EMANUEL: Legacy??!? |
It’s
not that I think Emanuel is above blame. It’s just that I think it a bit
simple-minded to believe that removing Rahm in any way resolves the situation
or fixes the problem that our society has with regards to the police and the
way they perceive many non-white people.
MY
OWN ATTENTION is focusing more on the legal battle that will take place in the
courts concerning Jason Van Dyke, the police officer who last week learned he
was indicted by a grand jury on six counts of murder for the death of Laquan
McDonald.
You
can fire all the police officers and remove all the political people you want.
But if Van Dyke winds up being acquitted of those criminal charges, that will
be the ultimate blow to the activists. They want to dump the status quo – where
the problem lies within the very culture we have created for our law
enforcement.
To
me, the people who are now shouting the loudest to dump Rahm Emanuel seem like
the same people who were screaming during the election cycle earlier this year –
but weren’t numerous enough to actually defeat him at the ballot.
They
come across like sore losers who could never defeat Emanuel when he ran for
those Northwest Side congressional seats or mayor in the past.
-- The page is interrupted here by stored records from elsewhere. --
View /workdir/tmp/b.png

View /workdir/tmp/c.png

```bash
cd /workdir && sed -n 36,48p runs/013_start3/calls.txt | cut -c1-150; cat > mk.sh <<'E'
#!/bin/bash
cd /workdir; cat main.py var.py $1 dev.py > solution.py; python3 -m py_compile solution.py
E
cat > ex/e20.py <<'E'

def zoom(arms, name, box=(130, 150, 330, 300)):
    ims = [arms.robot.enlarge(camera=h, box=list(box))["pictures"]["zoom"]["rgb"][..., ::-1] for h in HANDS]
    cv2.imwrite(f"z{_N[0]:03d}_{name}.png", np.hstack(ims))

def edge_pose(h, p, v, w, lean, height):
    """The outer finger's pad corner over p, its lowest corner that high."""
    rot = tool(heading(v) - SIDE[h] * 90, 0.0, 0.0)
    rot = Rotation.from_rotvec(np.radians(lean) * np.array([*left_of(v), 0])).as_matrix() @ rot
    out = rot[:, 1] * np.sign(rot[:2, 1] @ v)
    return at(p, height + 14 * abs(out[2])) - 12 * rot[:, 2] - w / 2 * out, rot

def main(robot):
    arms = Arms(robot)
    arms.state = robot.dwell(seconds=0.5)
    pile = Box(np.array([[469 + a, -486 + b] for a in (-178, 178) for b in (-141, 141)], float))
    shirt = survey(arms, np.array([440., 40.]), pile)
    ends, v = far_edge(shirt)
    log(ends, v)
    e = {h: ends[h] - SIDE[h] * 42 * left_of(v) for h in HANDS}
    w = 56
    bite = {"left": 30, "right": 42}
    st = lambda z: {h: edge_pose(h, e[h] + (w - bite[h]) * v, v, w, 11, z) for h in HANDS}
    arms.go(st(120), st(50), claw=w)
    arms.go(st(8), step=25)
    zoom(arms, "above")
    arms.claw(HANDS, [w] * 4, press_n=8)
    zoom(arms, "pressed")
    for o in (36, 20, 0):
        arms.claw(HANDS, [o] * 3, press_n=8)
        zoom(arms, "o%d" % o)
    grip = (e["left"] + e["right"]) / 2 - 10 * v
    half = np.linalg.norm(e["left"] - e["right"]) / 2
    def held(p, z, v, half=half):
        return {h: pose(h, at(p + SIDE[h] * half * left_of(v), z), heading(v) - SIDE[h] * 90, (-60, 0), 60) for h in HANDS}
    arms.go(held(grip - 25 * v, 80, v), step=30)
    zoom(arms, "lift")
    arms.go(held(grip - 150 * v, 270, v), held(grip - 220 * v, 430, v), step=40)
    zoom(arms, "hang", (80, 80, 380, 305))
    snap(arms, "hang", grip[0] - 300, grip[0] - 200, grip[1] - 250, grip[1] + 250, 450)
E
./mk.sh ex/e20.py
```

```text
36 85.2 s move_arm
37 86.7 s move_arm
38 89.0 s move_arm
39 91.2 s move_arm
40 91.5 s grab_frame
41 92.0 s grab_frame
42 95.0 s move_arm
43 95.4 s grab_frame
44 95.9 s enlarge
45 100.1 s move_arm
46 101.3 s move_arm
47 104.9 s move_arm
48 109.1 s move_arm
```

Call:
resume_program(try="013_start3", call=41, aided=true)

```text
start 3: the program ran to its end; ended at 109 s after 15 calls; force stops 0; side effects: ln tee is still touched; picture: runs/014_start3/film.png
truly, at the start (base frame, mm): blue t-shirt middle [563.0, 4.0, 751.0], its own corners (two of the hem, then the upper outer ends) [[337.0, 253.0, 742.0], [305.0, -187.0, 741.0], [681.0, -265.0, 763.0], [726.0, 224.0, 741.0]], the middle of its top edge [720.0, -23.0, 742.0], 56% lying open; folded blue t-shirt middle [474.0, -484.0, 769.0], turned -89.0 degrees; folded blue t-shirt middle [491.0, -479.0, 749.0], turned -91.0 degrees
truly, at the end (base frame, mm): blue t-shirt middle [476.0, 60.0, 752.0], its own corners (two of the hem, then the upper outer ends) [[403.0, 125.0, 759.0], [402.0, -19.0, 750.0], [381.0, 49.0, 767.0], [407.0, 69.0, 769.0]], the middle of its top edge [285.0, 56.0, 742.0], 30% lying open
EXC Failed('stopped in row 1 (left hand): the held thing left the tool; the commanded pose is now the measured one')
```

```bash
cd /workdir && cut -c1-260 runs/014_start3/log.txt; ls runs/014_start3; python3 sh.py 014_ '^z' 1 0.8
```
By having people
disrupting Rahm appearances with screams of “16 shots” (the number of bullets
supposedly fired into McDonald’s corpse), they come across as ghoulish sorts
who are trying to take advantage of a teenager’s tragic death for their own
purposes.
THAT
IS SOMETHING I just can’t get into. It has pushed me into appearing to be in
the Emanuel camp – even though I can appreciate the degree to which the police
department’s management is under the control of the mayor.
WASHINGTON: Does he also draw blame? |
But
if we’re going to blame Rahm, we also have to blame both Daleys, Byrne,
Bilandic, Kennelly and probably every single person who has ever held the post
of Chicago mayor.
For
that matter, the list also should include Washington and Sawyer. For although
those African-American men picked African-American officials to head the police
department during their eras, they obviously were unable to rid our law enforcement
of the idea that they serve to protect us FROM the African-American segment of
our society.
Which
if we’re to be honest, is an attitude that we will see in police departments
across our country – although more pronounced in some communities than in
others. Thinking that picking a black man to be the new police superintendent
in Chicago isn’t enough to resolve the situation.
DALEY: Has Rahm matched 'shoot to kill' |
NOT
THAT I don’t doubt this will influence the legacy of Emanuel as our mayor. This
is going to be one of the issues for which his time as mayor will be
remembered.
Heck,
some people will want to go out of their way to think of it as the dominant
issue – just as their grandfathers likely are the people who think of Richard
J. Daley as nothing more than the mayor who gave the “shoot to kill” order to
police back in 1968 or enjoy hearing over and over Dick Daley’s verbal gaffe
that the police exist to “preserve disorder.”
It
may well be that the tension remains enough that Emanuel never does advance to
a higher-level political post.
Although
in all honesty, that is just the nature of the mayoral post. There is a reason
why Chicago mayors never go higher – and not just because most of them lack a
certain level of ambition for other levels of government that they believe
being Chicago mayor IS the ultimate post!
IT
AMUSES ME back to remembering when Emanuel tried to avoid taking the White
House chief of staff post because he enjoyed being a Congressman and had dreams
of someday becoming House speaker.
That
dream is so long dead and buried that I wonder if Emanuel himself ever wonders
if he should have been more stubborn and held out, rather than give in to Obama
and put himself on the track that led him to City Hall.